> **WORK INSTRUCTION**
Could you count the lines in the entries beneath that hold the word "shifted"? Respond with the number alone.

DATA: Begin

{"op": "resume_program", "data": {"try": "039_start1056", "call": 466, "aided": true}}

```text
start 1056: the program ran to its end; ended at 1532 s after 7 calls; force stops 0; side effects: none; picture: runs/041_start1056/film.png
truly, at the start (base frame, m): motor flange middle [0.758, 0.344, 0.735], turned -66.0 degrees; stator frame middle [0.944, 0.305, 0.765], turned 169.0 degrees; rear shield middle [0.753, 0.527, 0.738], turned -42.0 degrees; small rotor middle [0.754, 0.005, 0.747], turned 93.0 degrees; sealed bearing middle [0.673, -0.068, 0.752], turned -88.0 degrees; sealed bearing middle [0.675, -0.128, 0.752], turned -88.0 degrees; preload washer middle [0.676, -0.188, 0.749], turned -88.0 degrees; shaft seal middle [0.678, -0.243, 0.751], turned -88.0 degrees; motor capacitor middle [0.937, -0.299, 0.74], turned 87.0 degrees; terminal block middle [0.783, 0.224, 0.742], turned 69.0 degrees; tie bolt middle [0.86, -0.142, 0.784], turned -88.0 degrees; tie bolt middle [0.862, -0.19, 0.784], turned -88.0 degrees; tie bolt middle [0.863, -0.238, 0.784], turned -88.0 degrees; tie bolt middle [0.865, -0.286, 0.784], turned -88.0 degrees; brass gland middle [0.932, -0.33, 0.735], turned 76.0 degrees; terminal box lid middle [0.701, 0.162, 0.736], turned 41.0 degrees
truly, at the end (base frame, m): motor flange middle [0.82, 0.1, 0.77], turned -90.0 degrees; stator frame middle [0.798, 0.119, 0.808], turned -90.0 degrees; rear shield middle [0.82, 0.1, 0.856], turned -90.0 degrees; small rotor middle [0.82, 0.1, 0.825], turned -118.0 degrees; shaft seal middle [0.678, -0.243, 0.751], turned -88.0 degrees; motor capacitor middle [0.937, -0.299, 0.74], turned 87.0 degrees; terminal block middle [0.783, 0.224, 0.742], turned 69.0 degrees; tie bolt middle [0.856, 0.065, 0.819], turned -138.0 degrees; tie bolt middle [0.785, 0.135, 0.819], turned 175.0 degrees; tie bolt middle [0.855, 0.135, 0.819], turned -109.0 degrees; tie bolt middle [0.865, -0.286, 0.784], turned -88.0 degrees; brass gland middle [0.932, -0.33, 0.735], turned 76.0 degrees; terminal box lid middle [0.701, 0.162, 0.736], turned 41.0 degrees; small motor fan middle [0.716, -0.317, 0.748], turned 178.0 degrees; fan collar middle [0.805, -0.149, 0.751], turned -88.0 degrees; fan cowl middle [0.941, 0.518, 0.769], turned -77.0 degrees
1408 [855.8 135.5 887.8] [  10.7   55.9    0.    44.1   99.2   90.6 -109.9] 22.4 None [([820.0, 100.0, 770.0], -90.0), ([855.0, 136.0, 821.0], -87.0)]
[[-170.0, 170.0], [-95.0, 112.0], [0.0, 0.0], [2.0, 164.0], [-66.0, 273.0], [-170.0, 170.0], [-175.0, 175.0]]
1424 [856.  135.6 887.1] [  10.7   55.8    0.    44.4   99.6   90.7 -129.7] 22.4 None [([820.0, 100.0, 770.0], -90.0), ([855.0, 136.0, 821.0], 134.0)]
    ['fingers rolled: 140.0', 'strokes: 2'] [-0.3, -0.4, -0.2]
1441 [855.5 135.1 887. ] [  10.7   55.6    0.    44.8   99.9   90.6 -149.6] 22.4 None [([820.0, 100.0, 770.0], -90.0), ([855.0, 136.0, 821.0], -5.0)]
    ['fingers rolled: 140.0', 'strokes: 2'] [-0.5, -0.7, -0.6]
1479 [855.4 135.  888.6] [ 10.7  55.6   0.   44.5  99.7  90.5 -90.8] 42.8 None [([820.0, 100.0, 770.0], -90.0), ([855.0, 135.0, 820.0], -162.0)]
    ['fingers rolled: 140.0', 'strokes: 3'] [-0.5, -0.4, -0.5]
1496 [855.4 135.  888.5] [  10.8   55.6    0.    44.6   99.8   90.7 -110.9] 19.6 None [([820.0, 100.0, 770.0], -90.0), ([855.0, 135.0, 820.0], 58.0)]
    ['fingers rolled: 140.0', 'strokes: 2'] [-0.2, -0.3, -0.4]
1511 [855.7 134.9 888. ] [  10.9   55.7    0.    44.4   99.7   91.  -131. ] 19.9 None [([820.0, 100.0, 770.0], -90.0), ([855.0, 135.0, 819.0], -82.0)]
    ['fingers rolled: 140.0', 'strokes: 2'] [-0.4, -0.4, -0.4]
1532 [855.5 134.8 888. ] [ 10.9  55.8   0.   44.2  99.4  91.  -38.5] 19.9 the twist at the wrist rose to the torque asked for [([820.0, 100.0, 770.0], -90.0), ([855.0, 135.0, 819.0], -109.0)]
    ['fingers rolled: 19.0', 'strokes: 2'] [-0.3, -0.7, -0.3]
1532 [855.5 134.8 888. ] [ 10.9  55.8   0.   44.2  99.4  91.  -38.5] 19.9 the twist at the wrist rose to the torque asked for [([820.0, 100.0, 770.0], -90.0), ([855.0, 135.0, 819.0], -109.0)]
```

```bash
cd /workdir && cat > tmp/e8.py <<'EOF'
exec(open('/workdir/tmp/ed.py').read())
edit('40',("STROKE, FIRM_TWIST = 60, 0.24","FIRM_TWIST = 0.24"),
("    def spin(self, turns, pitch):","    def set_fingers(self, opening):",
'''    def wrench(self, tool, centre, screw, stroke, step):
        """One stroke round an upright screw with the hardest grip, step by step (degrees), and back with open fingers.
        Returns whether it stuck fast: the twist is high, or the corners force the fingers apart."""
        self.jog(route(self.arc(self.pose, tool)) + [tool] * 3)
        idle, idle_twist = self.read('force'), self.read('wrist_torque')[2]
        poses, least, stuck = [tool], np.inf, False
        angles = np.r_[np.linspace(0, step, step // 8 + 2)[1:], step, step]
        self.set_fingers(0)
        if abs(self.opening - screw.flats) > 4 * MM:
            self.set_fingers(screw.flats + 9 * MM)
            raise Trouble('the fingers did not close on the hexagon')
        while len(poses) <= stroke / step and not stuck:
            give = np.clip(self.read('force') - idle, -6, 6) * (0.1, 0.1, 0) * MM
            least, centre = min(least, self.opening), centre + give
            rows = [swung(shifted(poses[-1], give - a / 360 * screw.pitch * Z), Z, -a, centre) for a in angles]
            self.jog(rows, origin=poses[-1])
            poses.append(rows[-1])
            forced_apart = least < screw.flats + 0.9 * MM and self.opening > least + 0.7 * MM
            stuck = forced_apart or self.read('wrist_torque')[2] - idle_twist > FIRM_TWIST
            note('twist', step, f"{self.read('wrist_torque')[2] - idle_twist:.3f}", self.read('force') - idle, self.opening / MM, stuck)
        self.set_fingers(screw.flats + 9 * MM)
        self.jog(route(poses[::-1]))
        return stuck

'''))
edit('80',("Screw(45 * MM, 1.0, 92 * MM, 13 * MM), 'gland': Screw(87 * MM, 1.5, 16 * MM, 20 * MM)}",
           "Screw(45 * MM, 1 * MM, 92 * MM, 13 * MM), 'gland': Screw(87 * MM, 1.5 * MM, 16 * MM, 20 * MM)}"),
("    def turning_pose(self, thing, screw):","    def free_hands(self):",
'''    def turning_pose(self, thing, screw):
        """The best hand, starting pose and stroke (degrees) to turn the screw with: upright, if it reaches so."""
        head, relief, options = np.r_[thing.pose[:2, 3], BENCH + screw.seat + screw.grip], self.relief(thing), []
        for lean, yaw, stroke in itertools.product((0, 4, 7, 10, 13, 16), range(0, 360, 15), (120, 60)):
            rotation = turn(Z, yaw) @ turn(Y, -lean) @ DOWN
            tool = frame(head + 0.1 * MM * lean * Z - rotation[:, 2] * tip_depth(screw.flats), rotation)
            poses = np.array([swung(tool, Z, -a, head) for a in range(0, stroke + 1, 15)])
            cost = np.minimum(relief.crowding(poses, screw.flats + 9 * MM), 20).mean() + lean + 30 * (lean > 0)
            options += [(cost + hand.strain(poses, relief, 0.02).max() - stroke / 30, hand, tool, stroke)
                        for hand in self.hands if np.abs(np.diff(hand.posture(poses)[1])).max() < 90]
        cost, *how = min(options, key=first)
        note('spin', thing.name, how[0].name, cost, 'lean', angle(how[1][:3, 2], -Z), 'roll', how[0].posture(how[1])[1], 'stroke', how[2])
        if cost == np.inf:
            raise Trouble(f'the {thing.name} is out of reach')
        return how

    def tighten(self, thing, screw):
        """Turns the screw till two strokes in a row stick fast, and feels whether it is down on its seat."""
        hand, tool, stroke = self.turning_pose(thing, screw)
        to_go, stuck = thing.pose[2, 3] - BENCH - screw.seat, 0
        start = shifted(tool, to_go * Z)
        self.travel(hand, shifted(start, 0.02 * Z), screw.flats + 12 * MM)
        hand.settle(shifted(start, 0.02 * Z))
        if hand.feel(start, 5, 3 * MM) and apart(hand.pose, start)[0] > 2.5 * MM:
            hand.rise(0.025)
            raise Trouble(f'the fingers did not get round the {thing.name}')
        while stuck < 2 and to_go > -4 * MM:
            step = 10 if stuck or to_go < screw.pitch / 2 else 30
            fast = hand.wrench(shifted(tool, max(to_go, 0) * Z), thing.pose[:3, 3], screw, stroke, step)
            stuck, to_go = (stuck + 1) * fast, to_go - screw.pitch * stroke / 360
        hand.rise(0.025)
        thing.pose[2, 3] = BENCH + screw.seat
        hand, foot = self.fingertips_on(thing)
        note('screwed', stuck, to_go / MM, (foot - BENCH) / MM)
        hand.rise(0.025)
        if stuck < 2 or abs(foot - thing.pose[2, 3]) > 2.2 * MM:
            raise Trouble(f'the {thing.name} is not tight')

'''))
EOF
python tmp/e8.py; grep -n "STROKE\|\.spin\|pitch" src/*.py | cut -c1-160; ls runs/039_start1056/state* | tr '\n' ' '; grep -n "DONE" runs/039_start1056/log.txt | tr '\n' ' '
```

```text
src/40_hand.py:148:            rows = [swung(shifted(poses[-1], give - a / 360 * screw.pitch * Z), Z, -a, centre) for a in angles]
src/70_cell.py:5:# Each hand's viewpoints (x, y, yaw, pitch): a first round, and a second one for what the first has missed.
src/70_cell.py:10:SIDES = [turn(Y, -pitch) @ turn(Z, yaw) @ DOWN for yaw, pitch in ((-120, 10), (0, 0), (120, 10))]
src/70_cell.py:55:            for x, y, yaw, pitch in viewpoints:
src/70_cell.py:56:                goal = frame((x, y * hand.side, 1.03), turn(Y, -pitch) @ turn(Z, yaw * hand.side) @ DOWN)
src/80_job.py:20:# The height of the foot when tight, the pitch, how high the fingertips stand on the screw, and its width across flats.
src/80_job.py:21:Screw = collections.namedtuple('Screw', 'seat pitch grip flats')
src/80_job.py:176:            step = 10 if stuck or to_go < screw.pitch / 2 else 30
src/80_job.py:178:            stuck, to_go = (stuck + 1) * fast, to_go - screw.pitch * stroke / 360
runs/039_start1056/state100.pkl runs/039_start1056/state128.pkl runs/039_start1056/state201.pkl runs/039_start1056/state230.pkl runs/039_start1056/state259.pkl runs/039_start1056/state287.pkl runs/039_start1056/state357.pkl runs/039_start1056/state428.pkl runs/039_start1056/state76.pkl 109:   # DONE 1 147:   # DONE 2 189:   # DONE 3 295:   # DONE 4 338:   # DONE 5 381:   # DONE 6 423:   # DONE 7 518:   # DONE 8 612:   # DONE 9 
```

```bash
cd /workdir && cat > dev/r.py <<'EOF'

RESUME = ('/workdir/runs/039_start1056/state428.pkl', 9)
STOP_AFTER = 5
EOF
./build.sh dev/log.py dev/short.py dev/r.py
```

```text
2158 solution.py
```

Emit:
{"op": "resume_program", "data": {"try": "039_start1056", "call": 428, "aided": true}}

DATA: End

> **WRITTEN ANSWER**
6